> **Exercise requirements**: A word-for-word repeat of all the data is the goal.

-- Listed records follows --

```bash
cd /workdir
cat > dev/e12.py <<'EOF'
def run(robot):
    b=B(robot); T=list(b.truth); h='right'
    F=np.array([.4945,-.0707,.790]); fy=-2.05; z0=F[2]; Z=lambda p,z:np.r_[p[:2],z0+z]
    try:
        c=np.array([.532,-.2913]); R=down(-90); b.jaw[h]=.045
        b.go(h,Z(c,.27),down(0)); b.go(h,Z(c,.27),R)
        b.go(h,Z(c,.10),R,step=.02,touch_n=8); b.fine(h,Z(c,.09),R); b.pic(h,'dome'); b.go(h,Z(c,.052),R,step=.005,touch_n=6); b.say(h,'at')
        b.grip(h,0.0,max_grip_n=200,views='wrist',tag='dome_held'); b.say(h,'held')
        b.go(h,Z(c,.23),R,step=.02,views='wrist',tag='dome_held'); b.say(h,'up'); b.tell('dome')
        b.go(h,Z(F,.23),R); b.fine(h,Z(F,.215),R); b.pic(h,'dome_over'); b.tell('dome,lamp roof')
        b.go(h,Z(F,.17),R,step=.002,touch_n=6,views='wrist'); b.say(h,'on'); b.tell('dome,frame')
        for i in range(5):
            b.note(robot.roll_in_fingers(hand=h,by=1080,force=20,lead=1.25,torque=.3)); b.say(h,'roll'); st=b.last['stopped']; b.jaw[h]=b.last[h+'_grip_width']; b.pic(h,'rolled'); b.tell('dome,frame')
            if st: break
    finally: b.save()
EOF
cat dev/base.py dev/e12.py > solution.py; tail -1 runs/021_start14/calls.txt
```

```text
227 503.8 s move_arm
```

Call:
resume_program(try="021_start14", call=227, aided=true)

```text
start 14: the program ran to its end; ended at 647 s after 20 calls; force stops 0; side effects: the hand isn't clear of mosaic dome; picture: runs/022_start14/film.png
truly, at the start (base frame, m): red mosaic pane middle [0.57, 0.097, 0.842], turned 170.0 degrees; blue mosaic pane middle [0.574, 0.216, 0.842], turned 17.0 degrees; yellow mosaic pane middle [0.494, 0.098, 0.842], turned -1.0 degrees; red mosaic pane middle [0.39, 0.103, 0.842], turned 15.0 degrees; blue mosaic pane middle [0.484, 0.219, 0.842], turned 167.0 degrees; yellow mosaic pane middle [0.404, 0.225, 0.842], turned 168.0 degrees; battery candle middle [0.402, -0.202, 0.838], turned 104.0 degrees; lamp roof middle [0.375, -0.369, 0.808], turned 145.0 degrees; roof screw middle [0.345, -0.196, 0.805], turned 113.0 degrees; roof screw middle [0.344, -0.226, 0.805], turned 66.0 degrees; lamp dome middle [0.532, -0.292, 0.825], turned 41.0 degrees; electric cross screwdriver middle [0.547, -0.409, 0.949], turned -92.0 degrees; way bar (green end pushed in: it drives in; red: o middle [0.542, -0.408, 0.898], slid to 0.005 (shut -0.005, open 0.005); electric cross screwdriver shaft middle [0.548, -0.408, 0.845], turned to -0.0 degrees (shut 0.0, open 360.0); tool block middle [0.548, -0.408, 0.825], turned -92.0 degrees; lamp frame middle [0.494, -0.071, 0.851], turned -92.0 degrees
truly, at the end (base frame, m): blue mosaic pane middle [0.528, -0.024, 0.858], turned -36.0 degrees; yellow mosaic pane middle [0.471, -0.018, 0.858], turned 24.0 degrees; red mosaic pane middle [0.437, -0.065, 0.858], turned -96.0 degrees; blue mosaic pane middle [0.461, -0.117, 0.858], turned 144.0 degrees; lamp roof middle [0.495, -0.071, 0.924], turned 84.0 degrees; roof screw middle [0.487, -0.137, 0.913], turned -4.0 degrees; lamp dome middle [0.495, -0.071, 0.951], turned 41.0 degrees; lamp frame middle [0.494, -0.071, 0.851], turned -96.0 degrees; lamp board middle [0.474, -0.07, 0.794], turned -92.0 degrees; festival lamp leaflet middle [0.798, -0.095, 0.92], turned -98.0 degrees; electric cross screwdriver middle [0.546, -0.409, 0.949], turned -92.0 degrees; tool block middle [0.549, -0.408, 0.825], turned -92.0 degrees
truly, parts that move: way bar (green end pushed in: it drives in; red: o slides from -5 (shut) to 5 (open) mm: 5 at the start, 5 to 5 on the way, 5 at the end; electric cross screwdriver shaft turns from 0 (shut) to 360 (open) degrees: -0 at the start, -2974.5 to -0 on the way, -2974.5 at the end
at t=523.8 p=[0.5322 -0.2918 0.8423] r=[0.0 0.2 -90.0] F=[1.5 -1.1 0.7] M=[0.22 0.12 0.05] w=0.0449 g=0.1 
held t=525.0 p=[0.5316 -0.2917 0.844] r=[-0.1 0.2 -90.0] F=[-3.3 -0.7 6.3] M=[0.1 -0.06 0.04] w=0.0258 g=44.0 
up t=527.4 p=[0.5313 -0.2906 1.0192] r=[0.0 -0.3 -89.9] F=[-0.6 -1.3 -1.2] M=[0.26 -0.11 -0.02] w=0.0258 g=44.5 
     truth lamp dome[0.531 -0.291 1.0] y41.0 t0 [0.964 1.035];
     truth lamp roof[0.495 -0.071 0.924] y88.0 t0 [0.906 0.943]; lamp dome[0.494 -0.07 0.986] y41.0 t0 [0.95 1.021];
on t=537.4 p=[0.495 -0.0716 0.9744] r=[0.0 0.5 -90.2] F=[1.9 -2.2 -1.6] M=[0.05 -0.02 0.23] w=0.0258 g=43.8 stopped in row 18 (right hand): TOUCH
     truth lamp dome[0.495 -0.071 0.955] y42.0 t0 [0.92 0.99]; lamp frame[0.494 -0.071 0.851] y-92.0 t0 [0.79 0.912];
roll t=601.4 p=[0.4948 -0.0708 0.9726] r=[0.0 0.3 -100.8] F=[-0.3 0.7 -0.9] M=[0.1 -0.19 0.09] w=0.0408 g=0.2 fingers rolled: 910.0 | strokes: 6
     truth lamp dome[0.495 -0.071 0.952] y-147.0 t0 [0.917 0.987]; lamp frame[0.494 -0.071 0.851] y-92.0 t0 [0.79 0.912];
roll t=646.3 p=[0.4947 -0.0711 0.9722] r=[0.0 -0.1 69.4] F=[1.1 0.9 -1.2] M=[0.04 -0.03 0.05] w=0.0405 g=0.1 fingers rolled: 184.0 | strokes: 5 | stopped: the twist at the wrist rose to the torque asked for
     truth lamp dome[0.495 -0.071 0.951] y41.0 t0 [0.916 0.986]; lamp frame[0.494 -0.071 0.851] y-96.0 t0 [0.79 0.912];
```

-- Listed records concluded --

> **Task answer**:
```bash
cd /workdir
cat > dev/e12.py <<'EOF'
def run(robot):
    b=B(robot); T=list(b.truth); h='right'
    F=np.array([.4945,-.0707,.790]); fy=-2.05; z0=F[2]; Z=lambda p,z:np.r_[p[:2],z0+z]
    try:
        c=np.array([.532,-.2913]); R=down(-90); b.jaw[h]=.045
        b.go(h,Z(c,.27),down(0)); b.go(h,Z(c,.27),R)
        b.go(h,Z(c,.10),R,step=.02,touch_n=8); b.fine(h,Z(c,.09),R); b.pic(h,'dome'); b.go(h,Z(c,.052),R,step=.005,touch_n=6); b.say(h,'at')
        b.grip(h,0.0,max_grip_n=200,views='wrist',tag='dome_held'); b.say(h,'held')
        b.go(h,Z(c,.23),R,step=.02,views='wrist',tag='dome_held'); b.say(h,'up'); b.tell('dome')
        b.go(h,Z(F,.23),R); b.fine(h,Z(F,.215),R); b.pic(h,'dome_over'); b.tell('dome,lamp roof')
        b.go(h,Z(F,.17),R,step=.002,touch_n=6,views='wrist'); b.say(h,'on'); b.tell('dome,frame')
        for i in range(5):
            b.note(robot.roll_in_fingers(hand=h,by=1080,force=20,lead=1.25,torque=.3)); b.say(h,'roll'); st=b.last['stopped']; b.jaw[h]=b.last[h+'_grip_width']; b.pic(h,'rolled'); b.tell('dome,frame')
            if st: break
    finally: b.save()
EOF
cat dev/base.py dev/e12.py > solution.py; tail -1 runs/021_start14/calls.txt
```

```text
227 503.8 s move_arm
```

Call:
resume_program(try="021_start14", call=227, aided=true)

```text
start 14: the program ran to its end; ended at 647 s after 20 calls; force stops 0; side effects: the hand isn't clear of mosaic dome; picture: runs/022_start14/film.png
truly, at the start (base frame, m): red mosaic pane middle [0.57, 0.097, 0.842], turned 170.0 degrees; blue mosaic pane middle [0.574, 0.216, 0.842], turned 17.0 degrees; yellow mosaic pane middle [0.494, 0.098, 0.842], turned -1.0 degrees; red mosaic pane middle [0.39, 0.103, 0.842], turned 15.0 degrees; blue mosaic pane middle [0.484, 0.219, 0.842], turned 167.0 degrees; yellow mosaic pane middle [0.404, 0.225, 0.842], turned 168.0 degrees; battery candle middle [0.402, -0.202, 0.838], turned 104.0 degrees; lamp roof middle [0.375, -0.369, 0.808], turned 145.0 degrees; roof screw middle [0.345, -0.196, 0.805], turned 113.0 degrees; roof screw middle [0.344, -0.226, 0.805], turned 66.0 degrees; lamp dome middle [0.532, -0.292, 0.825], turned 41.0 degrees; electric cross screwdriver middle [0.547, -0.409, 0.949], turned -92.0 degrees; way bar (green end pushed in: it drives in; red: o middle [0.542, -0.408, 0.898], slid to 0.005 (shut -0.005, open 0.005); electric cross screwdriver shaft middle [0.548, -0.408, 0.845], turned to -0.0 degrees (shut 0.0, open 360.0); tool block middle [0.548, -0.408, 0.825], turned -92.0 degrees; lamp frame middle [0.494, -0.071, 0.851], turned -92.0 degrees
truly, at the end (base frame, m): blue mosaic pane middle [0.528, -0.024, 0.858], turned -36.0 degrees; yellow mosaic pane middle [0.471, -0.018, 0.858], turned 24.0 degrees; red mosaic pane middle [0.437, -0.065, 0.858], turned -96.0 degrees; blue mosaic pane middle [0.461, -0.117, 0.858], turned 144.0 degrees; lamp roof middle [0.495, -0.071, 0.924], turned 84.0 degrees; roof screw middle [0.487, -0.137, 0.913], turned -4.0 degrees; lamp dome middle [0.495, -0.071, 0.951], turned 41.0 degrees; lamp frame middle [0.494, -0.071, 0.851], turned -96.0 degrees; lamp board middle [0.474, -0.07, 0.794], turned -92.0 degrees; festival lamp leaflet middle [0.798, -0.095, 0.92], turned -98.0 degrees; electric cross screwdriver middle [0.546, -0.409, 0.949], turned -92.0 degrees; tool block middle [0.549, -0.408, 0.825], turned -92.0 degrees
truly, parts that move: way bar (green end pushed in: it drives in; red: o slides from -5 (shut) to 5 (open) mm: 5 at the start, 5 to 5 on the way, 5 at the end; electric cross screwdriver shaft turns from 0 (shut) to 360 (open) degrees: -0 at the start, -2974.5 to -0 on the way, -2974.5 at the end
at t=523.8 p=[0.5322 -0.2918 0.8423] r=[0.0 0.2 -90.0] F=[1.5 -1.1 0.7] M=[0.22 0.12 0.05] w=0.0449 g=0.1 
held t=525.0 p=[0.5316 -0.2917 0.844] r=[-0.1 0.2 -90.0] F=[-3.3 -0.7 6.3] M=[0.1 -0.06 0.04] w=0.0258 g=44.0 
up t=527.4 p=[0.5313 -0.2906 1.0192] r=[0.0 -0.3 -89.9] F=[-0.6 -1.3 -1.2] M=[0.26 -0.11 -0.02] w=0.0258 g=44.5 
     truth lamp dome[0.531 -0.291 1.0] y41.0 t0 [0.964 1.035];
     truth lamp roof[0.495 -0.071 0.924] y88.0 t0 [0.906 0.943]; lamp dome[0.494 -0.07 0.986] y41.0 t0 [0.95 1.021];
on t=537.4 p=[0.495 -0.0716 0.9744] r=[0.0 0.5 -90.2] F=[1.9 -2.2 -1.6] M=[0.05 -0.02 0.23] w=0.0258 g=43.8 stopped in row 18 (right hand): TOUCH
     truth lamp dome[0.495 -0.071 0.955] y42.0 t0 [0.92 0.99]; lamp frame[0.494 -0.071 0.851] y-92.0 t0 [0.79 0.912];
roll t=601.4 p=[0.4948 -0.0708 0.9726] r=[0.0 0.3 -100.8] F=[-0.3 0.7 -0.9] M=[0.1 -0.19 0.09] w=0.0408 g=0.2 fingers rolled: 910.0 | strokes: 6
     truth lamp dome[0.495 -0.071 0.952] y-147.0 t0 [0.917 0.987]; lamp frame[0.494 -0.071 0.851] y-92.0 t0 [0.79 0.912];
roll t=646.3 p=[0.4947 -0.0711 0.9722] r=[0.0 -0.1 69.4] F=[1.1 0.9 -1.2] M=[0.04 -0.03 0.05] w=0.0405 g=0.1 fingers rolled: 184.0 | strokes: 5 | stopped: the twist at the wrist rose to the torque asked for
     truth lamp dome[0.495 -0.071 0.951] y41.0 t0 [0.916 0.986]; lamp frame[0.494 -0.071 0.851] y-96.0 t0 [0.79 0.912];
```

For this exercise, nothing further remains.